Выходит, по Сталину, для полной победы социалистического общественного строя в 1936 г. достаточно того, что по объемам выпуска промышленность в 7 раз превзошла царскую Россию 1913 г., а сельское хозяйство - в 1,5 раза. При этом не имеет значения, получается, что не решена ни одна из насущных проблем: ни продовольственная, ни жилищная, ни обувная, ни текстильно-тканевая, ни всеобщей электрификации, ни всеобщей грамотности, ни производительности труда, ни качества продукции, ни планомерности, ни ручного труда - ни хотя бы босоного детства.

По сути, Сталин провозгласил не что иное, как победу босоногого «социализма», бездомного «социализма», безграмотного «социализма», «социализма», основанного на изнурительном ручном труде, в общем - бесчеловечного «социализма». Л. Троцкий в своей трибунной манере профессионального оратора задал вопрос, который содержит в себе готовый ответ: «Разве можно более злостно компрометировать социализм?» 27.

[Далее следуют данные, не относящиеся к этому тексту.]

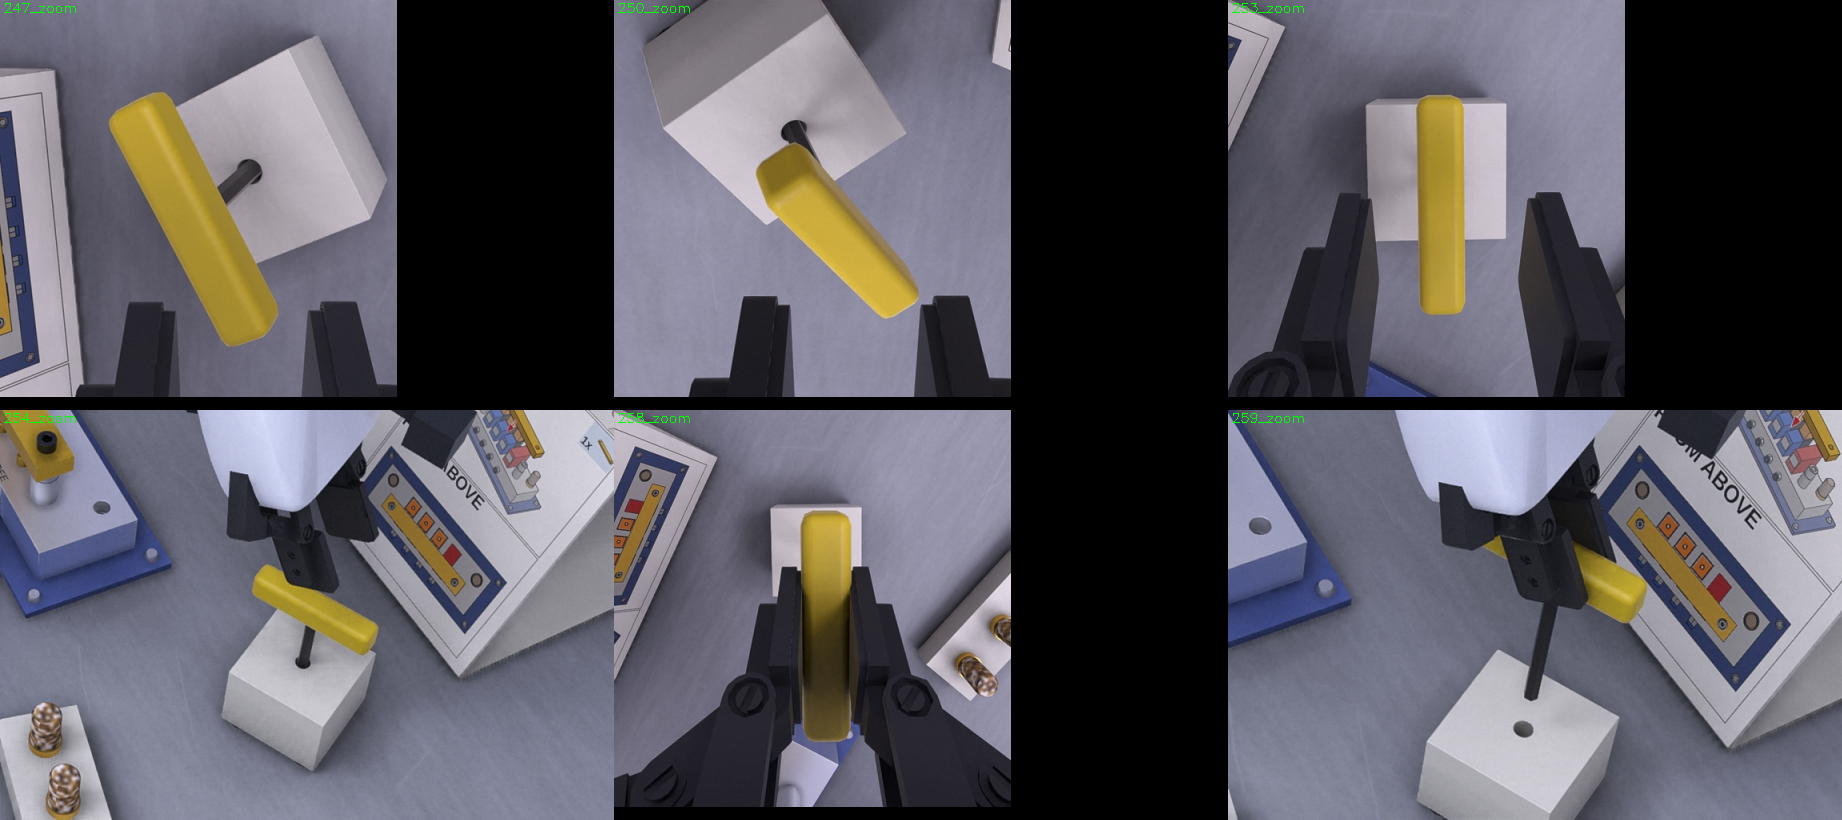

Сталинская формула «полной победы социализма» с самого начала стала формулой полной дискредитации социализма. Она оказалась в столь чудовищном разладе с хрестоматийными принципами классического учения о социализме, что для ее утверждения понадобились репрессии против несогласного слоя малочисленных к тому времени ленинских соратников и их последователей. Конституция СССР, проведенная под фиктивным предлогом «победы социализма», в самих своих основах так чрезмерно расходилась со второй программой ВКП(б), принятой в 1919 г., что де-юре отменяла эту программу.

Безусловно, не без умысла Сталин заговорил в докладе про двухпалатную парламентскую историю, а держа в уме то обстоятельство, что новая Конституция отменяла съезд Советов и вводила двухпалатный Верховный совет, избираемый не по производственному, а по территориальному округу28. По сути, конституционно закреплялась ликвидация даже формального декларирования рабочего характера советской власти, а вместе с тем - и полный разрыв Сталина с ленинской партийной программой.

Столь вызывающий отказ от основополагающих требований Октябрьской революции и программы ленинской партии не мог не вызвать ответной реакции со стороны представителей ленинского ядра. Л. Троцкий громовым голосом высказался в «Преданной революции», да так раскатисто, что привил сталинской верхушке рефлекс неизбывного маниакального страха. Страшнее троцкизма зверя для кремлевского небожителя не стало, троцкизм мерещился Сталину всюду: в партии, государстве, армии, хозяйственных органах. В троцкисты автоматически попадал каждый, кто придерживался ленинской партийной программы 1919 г. и не принимал ни формулы «победы социализма», ни выстроенной под предлогом этой «победы» Конституции.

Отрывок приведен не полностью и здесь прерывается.